I grunted. If I said I remembered her, she’d read too much into it. If I said I didn’t, she’d be upset. Better a noncommittal response.

“I think it’s going to snow again,” she continued. “It doesn’t seem fair, does it? That it’s almost spring and it’s still snowing. I can’t wait until I get out of here and go somewhere that is warm all the time. Nashville is my first choice. I’m going to be a singer.”

She paused, and I knew if I looked up, I’d see an expectant light in those blue eyes. It was the same one I always saw when I came here. She was bound and determined to get my attention.

Which meant I had to ignore her.

I used my card while she packed up my food, then left without looking at her once. Trish was a pretty enough woman, but I wasn’t going there. Aside from the fact that I had a feeling she’d be clingy, she wasn’t discreet. I didn’t need the whole damn town in my personal life.

I set my groceries in the passenger’s seat and then leaned back against my truck. Trish was probably right about the snow. I could feel it in the air. It shouldn’t be a storm, but I didn’t want to risk running out of anything, so I took a minute to think over everything I had to pick up, as well as what I had at home.

I wasn’t really looking anywhere specific when I was thinking, but then a flash of something caught my eye. I’d seen the shop before, I knew. I had to have seen it since it was right across from the barber where I get my hair cut, but somehow it had never really registered in my mind. Then my brain processed the name: Grow ‘n Heal.

Now I remembered. A couple years ago, some of the men had been talking about it when I’d been getting a haircut. According to Palmer Griffith who owned a cattle ranch on the other side of town, when he’d first seen the young woman moving in, he’d thought she was opening a nursery – a plant nursery – because she’d had all sorts of plants in pots, but no cut flowers. But when Palmer and his wife Cleo had gone over to see what the new shop had to offer, they saw it was a little…different.

Potted plants, sure, but most of them weren’t the normal sorts of flowers. There were some lilies, roses, tulips, that sort of thing, but most of the plants were ones they didn’t recognize. And then they’d seen that plants weren’t all that was being sold.

Teas. Potpourri. Decorative dried arrangements.
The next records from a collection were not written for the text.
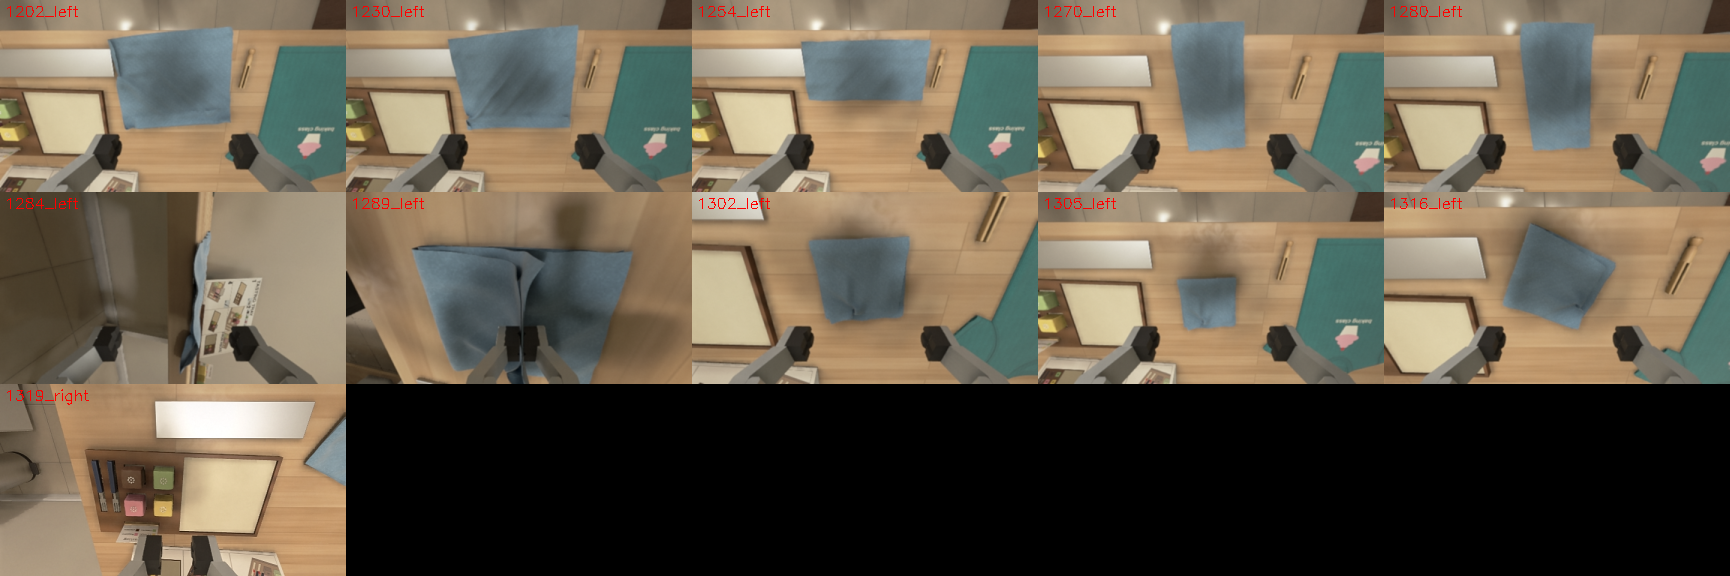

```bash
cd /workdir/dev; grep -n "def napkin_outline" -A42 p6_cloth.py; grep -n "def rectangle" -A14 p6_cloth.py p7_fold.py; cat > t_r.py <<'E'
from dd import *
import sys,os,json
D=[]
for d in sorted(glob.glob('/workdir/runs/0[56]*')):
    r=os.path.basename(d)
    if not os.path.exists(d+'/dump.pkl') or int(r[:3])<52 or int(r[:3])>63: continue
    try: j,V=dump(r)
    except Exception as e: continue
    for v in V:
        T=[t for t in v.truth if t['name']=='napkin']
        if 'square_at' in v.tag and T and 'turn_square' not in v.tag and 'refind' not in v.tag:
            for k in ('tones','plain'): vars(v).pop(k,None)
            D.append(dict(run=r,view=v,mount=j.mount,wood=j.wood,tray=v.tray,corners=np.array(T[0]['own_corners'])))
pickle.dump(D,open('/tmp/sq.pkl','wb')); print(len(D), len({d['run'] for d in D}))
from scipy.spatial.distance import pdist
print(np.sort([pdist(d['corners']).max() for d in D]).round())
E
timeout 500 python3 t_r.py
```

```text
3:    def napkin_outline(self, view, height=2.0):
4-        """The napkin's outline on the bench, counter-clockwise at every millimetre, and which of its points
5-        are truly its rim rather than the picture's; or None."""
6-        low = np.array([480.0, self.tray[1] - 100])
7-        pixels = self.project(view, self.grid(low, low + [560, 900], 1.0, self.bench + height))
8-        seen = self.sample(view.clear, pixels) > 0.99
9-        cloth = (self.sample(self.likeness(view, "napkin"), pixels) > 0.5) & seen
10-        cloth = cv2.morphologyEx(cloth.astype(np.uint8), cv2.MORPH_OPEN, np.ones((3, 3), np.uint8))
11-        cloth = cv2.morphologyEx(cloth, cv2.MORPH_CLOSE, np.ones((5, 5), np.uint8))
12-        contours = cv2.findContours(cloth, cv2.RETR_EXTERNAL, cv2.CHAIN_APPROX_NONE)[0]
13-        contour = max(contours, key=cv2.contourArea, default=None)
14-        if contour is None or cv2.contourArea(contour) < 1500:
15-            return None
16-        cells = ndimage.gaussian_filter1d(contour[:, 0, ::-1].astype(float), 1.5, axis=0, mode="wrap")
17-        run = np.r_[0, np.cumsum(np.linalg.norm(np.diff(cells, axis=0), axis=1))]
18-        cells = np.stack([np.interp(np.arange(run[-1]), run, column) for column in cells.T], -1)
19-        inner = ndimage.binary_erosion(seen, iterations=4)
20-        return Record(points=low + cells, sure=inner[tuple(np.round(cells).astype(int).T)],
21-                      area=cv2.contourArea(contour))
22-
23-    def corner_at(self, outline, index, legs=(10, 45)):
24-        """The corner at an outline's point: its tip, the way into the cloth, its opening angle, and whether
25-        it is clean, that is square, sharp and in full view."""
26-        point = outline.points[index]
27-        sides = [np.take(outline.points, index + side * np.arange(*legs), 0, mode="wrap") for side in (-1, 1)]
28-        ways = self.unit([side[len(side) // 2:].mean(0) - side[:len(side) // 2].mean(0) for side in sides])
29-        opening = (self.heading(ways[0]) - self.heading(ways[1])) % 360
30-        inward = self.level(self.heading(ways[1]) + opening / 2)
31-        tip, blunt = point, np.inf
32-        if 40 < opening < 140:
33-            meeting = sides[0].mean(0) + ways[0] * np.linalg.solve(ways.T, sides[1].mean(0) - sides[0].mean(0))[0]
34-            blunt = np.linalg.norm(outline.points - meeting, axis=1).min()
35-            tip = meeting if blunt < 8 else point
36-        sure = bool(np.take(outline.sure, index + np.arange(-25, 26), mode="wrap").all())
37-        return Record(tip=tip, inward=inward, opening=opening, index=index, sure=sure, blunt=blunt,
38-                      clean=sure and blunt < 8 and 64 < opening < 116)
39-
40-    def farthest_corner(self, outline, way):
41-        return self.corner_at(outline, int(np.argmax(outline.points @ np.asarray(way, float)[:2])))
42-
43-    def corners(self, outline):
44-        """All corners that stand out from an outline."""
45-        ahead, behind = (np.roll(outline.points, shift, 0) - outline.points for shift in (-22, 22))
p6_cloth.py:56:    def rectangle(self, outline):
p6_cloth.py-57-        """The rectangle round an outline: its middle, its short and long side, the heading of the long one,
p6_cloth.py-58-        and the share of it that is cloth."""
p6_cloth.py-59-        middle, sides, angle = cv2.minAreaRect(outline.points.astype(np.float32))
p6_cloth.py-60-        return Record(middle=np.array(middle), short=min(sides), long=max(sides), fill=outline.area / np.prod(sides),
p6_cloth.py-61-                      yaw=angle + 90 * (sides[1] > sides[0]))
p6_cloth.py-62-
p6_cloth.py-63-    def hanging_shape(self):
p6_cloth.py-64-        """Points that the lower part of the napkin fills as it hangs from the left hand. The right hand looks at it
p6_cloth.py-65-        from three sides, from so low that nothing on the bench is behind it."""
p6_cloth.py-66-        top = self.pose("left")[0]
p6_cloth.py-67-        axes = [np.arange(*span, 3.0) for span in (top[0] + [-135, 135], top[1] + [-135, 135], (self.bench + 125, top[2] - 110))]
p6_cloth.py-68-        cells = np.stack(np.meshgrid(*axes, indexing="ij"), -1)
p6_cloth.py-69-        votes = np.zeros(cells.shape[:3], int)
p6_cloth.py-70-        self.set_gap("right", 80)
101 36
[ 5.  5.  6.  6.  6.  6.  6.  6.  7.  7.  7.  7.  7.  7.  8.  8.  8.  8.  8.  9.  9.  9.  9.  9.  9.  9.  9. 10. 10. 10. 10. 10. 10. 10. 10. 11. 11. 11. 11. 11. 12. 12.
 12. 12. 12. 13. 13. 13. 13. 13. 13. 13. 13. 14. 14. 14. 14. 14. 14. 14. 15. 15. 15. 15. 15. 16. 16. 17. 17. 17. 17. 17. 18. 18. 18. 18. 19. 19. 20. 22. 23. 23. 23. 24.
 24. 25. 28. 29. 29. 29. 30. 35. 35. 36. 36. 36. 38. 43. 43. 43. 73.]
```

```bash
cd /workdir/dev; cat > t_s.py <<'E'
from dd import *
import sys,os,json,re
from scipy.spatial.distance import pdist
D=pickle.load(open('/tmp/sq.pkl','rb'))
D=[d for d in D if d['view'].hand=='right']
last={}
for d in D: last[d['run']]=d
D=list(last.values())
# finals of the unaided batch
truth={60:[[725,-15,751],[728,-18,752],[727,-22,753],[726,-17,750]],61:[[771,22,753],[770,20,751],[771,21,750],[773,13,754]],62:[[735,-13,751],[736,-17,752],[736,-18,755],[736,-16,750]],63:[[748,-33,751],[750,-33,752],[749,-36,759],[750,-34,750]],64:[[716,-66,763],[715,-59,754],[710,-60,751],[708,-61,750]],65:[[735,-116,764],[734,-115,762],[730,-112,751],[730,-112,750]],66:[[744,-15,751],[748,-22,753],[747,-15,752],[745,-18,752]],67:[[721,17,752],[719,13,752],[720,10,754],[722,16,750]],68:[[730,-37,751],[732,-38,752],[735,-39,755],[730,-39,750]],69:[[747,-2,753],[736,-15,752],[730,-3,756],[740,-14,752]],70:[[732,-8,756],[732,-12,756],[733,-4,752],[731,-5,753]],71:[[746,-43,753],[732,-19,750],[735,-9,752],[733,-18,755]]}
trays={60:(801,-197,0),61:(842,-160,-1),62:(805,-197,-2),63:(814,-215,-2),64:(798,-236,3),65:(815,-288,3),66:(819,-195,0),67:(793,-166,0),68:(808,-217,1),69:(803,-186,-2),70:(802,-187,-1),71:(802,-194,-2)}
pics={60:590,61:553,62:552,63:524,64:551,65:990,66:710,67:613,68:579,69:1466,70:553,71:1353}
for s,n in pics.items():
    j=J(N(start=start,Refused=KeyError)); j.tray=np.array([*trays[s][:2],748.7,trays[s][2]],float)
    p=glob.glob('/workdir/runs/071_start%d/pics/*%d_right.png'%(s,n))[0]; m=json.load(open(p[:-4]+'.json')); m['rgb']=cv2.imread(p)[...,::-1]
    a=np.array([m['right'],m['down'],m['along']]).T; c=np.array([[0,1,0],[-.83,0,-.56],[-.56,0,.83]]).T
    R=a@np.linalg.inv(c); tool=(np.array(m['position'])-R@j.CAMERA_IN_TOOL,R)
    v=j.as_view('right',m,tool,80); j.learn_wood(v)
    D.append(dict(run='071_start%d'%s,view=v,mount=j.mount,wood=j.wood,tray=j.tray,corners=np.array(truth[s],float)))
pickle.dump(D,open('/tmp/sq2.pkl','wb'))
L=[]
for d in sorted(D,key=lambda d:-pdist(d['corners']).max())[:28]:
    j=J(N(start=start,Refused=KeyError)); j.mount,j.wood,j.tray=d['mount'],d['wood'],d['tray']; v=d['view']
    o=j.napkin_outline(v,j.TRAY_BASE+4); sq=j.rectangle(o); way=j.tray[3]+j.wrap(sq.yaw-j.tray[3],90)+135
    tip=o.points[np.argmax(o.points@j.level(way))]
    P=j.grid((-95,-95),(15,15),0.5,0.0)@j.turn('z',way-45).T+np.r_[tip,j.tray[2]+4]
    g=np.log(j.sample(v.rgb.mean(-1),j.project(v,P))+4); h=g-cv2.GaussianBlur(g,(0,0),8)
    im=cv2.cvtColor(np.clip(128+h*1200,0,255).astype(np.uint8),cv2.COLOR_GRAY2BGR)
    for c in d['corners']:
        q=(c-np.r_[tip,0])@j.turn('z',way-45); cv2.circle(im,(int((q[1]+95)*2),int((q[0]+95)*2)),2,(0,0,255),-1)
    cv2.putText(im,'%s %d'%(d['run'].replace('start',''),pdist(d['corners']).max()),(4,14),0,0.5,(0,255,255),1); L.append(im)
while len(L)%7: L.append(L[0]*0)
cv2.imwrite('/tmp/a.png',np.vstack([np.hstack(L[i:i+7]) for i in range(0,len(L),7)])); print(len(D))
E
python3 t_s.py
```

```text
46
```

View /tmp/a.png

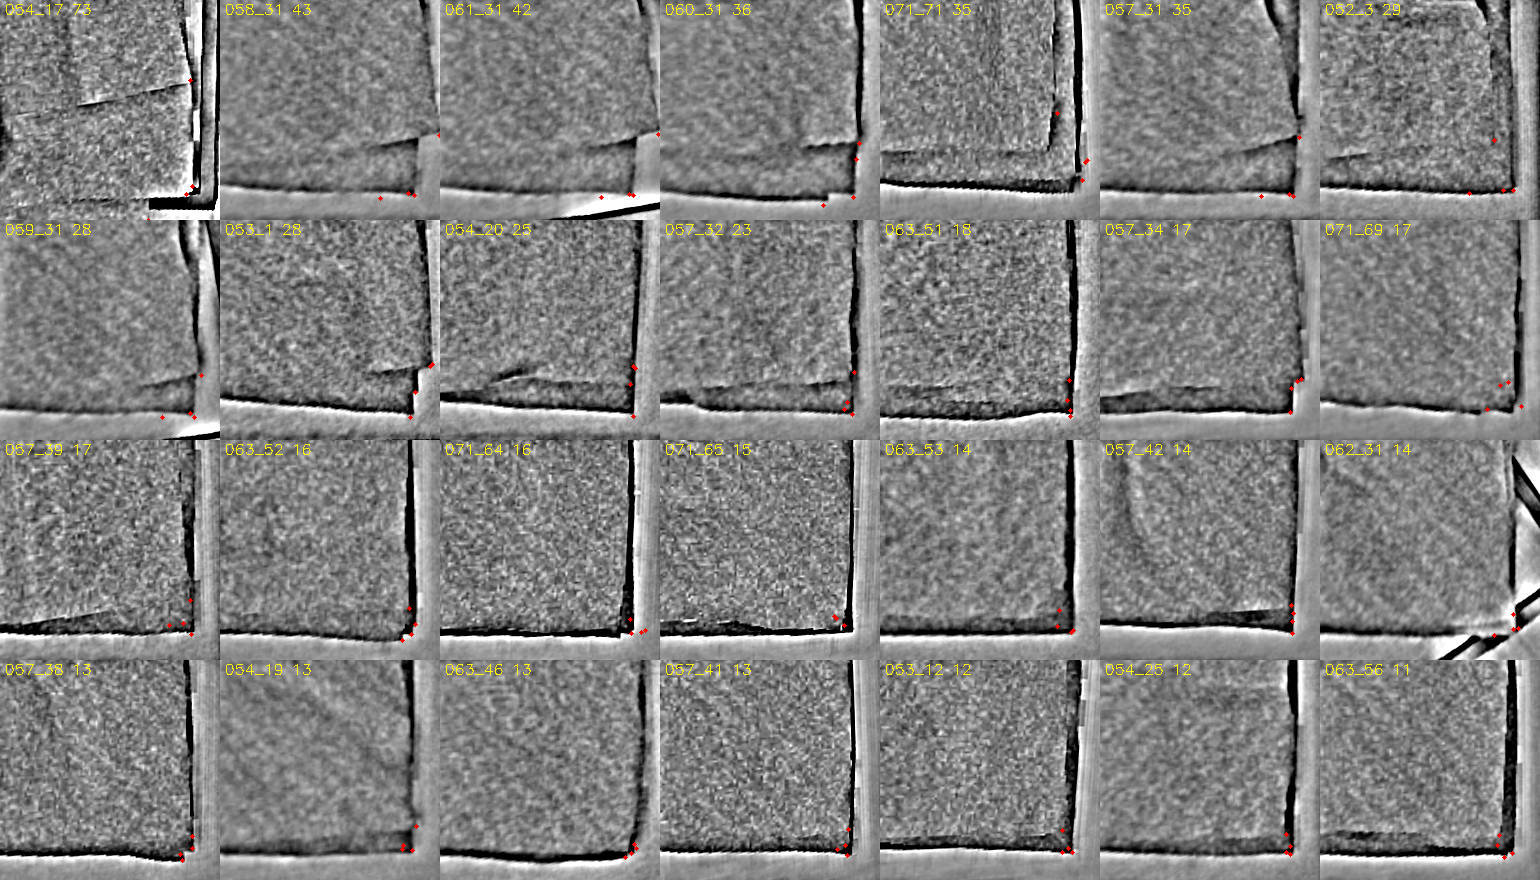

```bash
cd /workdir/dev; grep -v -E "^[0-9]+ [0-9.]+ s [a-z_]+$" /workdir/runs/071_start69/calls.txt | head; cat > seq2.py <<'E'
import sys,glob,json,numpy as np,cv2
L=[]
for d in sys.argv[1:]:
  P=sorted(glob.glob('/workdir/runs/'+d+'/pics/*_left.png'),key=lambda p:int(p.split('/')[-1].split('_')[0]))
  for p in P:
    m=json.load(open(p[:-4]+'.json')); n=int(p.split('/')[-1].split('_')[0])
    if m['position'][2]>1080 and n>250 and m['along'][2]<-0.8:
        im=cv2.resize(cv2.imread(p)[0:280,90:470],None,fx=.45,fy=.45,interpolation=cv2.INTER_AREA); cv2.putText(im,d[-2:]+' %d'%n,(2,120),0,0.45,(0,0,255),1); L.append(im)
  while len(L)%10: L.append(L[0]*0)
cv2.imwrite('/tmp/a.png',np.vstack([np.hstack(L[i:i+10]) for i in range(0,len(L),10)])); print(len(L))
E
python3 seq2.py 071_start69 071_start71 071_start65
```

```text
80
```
And a whole section of what Palmer called ‘New Age crap.’ Herbal remedies, supplements, that sort of thing.

I got the point of vitamins in general, but I thought people put far too much faith in them. I didn’t believe a person could go pick a weed, eat it, and suddenly their memory would improve. Tea was for drinking, and maybe it’d help with a sore throat, but that was the extent of its ‘medicinal powers.’

“New Age fluff,” I said with a sigh. I pushed myself off the truck, shaking my head. The things people would believe.

That glint of light came again, and this time, I recognized it as the sunlight reflecting off the chain holding up the open / closed sign. Someone was flipping it over to say it was closed. I caught a glimpse of a flowered skirt, but nothing else. I supposed it was the young woman who owned the place. I didn’t know if I’d ever seen her before, or if I’d even heard her name, but I didn’t really care.

Someone like her, into all that flower power free love shit, wasn’t someone I’d be interested in talking to, so there was no point in meeting her.